Ce xxıe jour de janvier 1570.
Aultre lettre a la Royne
(du dict jour, écrite en chiffres).
Madame, parce qu'on publie, icy, à mon grand regrect, qu'il n'y a bon accord entre le Roy et Monsieur, son frère, voz enfantz, et que douze des principalles citez de France s'opposent à ce que Voz Majestez ne puissent aulcunement accommoder, par voye de paciffication, les guerres de vostre royaulme; qui sont deux choses dont Vostre Majesté auroit, de la première, le plus extrême desplaisir, et nous, le plus notable dommaige qui nous pourroit onques advenir; et la segonde seroit pour torner à une fort pernicieuse conséquence contre l'auctorité du Roy, et droictement contre la vostre; mesmes qu'on m'a dict qu'en quelques endroictz du monde l'on faict desjà des desseings là dessus, et que ceste Royne m'en pourra possible toucher quelque mot, je vous suplie très humblement, Madame, me commander ce que j'auray à luy en respondre, ensemble à plusieurs seigneurs de ce royaulme, et mesmement aulx Catholiques, qui envoyent souvant m'en interroger, lesquelz demeurent toutz esbahys et desconfortez de ce que, sept sepmaines a, je n'ay nulles nouvelles de Voz Majestez; ausquelz toutesfoys j'ay bien desjà desnyé l'une et l'aultre de ces nouvelles, comme les tenant toutes deux fort faulces, et sur ce, etc.

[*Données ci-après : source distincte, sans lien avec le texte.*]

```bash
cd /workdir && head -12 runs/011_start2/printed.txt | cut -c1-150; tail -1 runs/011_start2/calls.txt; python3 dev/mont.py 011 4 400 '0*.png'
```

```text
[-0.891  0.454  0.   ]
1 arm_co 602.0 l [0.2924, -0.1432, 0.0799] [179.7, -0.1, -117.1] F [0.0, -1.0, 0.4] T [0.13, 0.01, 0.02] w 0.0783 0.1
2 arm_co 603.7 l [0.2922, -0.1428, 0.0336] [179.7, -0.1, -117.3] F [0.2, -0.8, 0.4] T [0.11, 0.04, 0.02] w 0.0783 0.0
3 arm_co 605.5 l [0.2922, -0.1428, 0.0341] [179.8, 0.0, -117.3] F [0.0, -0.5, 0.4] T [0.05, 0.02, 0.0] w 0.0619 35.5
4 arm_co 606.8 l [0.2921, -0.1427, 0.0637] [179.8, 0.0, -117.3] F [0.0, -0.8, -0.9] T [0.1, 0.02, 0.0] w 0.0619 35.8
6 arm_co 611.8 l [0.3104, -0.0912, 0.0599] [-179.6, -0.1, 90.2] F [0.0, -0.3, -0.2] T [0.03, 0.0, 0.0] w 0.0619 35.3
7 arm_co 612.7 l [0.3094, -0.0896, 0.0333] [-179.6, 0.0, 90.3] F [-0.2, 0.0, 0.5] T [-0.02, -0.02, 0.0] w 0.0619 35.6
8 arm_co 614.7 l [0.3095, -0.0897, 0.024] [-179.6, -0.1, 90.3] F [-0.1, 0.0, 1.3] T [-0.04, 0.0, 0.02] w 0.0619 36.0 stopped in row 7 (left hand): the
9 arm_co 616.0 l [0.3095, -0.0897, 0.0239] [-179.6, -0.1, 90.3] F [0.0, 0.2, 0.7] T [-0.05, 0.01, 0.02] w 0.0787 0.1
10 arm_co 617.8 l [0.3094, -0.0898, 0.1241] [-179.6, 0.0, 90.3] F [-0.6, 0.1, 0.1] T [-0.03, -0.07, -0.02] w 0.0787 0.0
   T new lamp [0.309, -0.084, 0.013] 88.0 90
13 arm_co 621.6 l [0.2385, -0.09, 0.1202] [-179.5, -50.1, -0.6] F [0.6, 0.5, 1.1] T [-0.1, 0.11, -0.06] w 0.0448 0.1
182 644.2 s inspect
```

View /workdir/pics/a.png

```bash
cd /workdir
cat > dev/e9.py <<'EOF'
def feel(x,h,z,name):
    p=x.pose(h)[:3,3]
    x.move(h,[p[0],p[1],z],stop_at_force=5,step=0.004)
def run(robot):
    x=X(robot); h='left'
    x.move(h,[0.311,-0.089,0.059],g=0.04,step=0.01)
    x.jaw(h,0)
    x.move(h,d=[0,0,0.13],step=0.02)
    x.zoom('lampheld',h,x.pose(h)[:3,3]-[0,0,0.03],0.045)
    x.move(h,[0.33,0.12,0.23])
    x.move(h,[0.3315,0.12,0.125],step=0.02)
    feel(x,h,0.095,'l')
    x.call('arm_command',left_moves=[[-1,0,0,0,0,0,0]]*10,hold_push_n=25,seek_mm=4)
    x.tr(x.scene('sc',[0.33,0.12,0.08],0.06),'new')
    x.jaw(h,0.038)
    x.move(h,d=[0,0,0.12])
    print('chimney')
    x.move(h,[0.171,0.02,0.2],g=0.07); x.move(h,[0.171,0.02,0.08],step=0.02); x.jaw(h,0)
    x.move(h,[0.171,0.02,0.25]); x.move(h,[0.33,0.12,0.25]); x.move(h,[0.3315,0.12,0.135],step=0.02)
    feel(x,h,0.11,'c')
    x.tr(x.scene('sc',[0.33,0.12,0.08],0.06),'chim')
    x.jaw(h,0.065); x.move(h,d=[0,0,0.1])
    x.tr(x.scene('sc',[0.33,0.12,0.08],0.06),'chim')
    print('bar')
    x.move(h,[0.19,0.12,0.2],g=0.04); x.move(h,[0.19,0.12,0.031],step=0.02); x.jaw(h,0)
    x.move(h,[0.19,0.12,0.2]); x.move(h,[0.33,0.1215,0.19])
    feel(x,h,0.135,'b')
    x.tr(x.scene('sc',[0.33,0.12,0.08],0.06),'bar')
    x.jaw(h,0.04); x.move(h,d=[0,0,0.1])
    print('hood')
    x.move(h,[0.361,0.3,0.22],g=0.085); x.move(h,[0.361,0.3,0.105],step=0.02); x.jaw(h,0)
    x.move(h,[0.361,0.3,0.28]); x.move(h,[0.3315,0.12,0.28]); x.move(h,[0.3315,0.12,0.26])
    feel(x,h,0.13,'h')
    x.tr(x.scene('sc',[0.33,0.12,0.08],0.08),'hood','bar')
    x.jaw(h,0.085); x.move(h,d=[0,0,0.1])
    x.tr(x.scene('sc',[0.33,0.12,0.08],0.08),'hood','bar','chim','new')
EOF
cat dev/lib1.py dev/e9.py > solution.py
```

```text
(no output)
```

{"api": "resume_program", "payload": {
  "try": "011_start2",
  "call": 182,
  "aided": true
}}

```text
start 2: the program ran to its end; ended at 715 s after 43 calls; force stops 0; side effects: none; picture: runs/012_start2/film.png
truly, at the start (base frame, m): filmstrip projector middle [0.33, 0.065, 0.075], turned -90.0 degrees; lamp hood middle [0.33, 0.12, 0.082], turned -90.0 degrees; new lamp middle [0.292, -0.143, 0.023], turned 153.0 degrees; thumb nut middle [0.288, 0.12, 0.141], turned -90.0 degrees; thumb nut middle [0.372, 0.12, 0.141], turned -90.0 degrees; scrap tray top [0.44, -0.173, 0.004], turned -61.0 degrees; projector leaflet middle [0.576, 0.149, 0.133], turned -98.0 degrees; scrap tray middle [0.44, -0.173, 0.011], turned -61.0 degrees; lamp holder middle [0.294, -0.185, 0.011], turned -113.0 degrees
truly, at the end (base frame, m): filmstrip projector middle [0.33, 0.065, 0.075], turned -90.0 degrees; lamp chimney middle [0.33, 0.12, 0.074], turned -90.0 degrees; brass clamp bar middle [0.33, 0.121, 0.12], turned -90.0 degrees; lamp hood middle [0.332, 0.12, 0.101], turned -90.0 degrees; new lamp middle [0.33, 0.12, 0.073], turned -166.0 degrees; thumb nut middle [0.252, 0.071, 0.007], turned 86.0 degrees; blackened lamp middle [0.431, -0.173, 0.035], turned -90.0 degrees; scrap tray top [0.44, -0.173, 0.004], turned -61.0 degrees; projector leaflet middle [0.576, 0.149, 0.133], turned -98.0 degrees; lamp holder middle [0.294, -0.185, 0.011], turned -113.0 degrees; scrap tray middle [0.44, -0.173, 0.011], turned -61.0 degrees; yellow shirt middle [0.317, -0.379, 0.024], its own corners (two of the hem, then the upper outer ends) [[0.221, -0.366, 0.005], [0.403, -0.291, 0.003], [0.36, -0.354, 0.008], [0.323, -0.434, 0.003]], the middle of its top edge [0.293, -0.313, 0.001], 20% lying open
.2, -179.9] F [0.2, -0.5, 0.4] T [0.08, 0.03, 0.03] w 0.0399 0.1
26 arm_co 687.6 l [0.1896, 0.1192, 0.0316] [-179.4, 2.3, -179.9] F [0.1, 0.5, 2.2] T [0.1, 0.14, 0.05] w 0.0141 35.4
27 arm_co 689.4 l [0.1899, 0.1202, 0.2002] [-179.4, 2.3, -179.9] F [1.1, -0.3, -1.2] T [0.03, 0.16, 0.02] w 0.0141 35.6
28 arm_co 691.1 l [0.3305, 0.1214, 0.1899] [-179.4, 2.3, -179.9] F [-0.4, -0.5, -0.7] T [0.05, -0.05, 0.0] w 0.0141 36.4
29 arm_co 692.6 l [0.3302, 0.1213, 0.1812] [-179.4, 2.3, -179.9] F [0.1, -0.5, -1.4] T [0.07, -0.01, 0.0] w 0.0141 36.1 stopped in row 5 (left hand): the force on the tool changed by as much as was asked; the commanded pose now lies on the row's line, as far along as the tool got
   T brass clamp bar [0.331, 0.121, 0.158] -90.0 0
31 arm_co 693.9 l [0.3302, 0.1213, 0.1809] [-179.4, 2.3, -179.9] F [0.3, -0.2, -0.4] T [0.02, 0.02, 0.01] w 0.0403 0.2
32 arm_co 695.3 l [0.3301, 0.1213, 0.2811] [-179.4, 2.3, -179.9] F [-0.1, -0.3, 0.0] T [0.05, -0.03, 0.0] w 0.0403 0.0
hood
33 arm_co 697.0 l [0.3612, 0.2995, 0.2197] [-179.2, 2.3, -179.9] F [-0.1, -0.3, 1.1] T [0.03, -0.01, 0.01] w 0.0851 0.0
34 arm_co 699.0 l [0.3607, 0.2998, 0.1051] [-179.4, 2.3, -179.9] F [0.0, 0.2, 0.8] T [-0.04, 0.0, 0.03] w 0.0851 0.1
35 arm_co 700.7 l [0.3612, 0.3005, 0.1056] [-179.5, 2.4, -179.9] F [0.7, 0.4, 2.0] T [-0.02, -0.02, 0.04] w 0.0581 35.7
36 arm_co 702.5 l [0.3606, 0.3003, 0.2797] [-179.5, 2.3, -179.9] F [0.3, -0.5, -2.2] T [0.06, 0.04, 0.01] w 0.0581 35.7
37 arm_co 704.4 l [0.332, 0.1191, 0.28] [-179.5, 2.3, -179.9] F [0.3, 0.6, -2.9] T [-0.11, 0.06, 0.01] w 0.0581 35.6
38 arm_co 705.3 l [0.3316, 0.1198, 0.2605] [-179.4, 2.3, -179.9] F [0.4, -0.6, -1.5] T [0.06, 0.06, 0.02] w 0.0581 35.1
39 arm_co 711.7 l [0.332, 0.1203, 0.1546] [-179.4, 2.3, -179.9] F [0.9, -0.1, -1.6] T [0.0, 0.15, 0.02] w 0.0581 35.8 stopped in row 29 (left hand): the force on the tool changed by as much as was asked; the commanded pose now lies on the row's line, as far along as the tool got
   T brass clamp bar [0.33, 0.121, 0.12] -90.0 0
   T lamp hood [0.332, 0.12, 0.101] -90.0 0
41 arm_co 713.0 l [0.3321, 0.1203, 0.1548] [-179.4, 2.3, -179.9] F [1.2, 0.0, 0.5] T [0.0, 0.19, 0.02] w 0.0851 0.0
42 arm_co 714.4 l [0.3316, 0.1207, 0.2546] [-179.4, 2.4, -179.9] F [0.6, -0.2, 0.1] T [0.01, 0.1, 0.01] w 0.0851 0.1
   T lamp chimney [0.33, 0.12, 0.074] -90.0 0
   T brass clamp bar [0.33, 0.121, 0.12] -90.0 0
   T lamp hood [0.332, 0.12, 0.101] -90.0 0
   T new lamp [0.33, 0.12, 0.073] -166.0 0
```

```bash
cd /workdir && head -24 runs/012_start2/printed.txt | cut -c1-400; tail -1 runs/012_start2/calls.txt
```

MÉMOIRE ET INSTRUCTION de ce que le Sr de La Croix a à dire à Leurs Majestez, oultre le contenu de la dépesche.
De ces troubles du North, qu'encor qu'ilz ayent esté bientost apaysez, néantmoins, parce que, en mesme temps, s'est descouvert qu'en Norfolc l'on avoit entreprins de se saysir des armes, qui estoient ez maysons du duc de Norfolc, et de contraindre le sire Henry Hemart, son frère, d'estre chef d'une troupe de douze mil hommes qui se tenoient prestz pour marcher droict à la Tour de Londres, affin de tirer icelluy duc de pryson; et que, en Galles, les choses ne se monstroient guières plus paysibles, ceste Royne est demeurée en plusieurs doubtes et deffiances de ses subjectz.
Ce qui luy est augmenté par l'opinion, qu'elle a, que l'intelligence du duc d'Alve y soit bien avant meslée, sellon que, par l'examen d'aulcuns du North, qui ont esté exécutez, et de la depposition du comte de Northomberland, laquelle celluy de Mora a envoyée, il semble que cella luy ayt esté confirmé.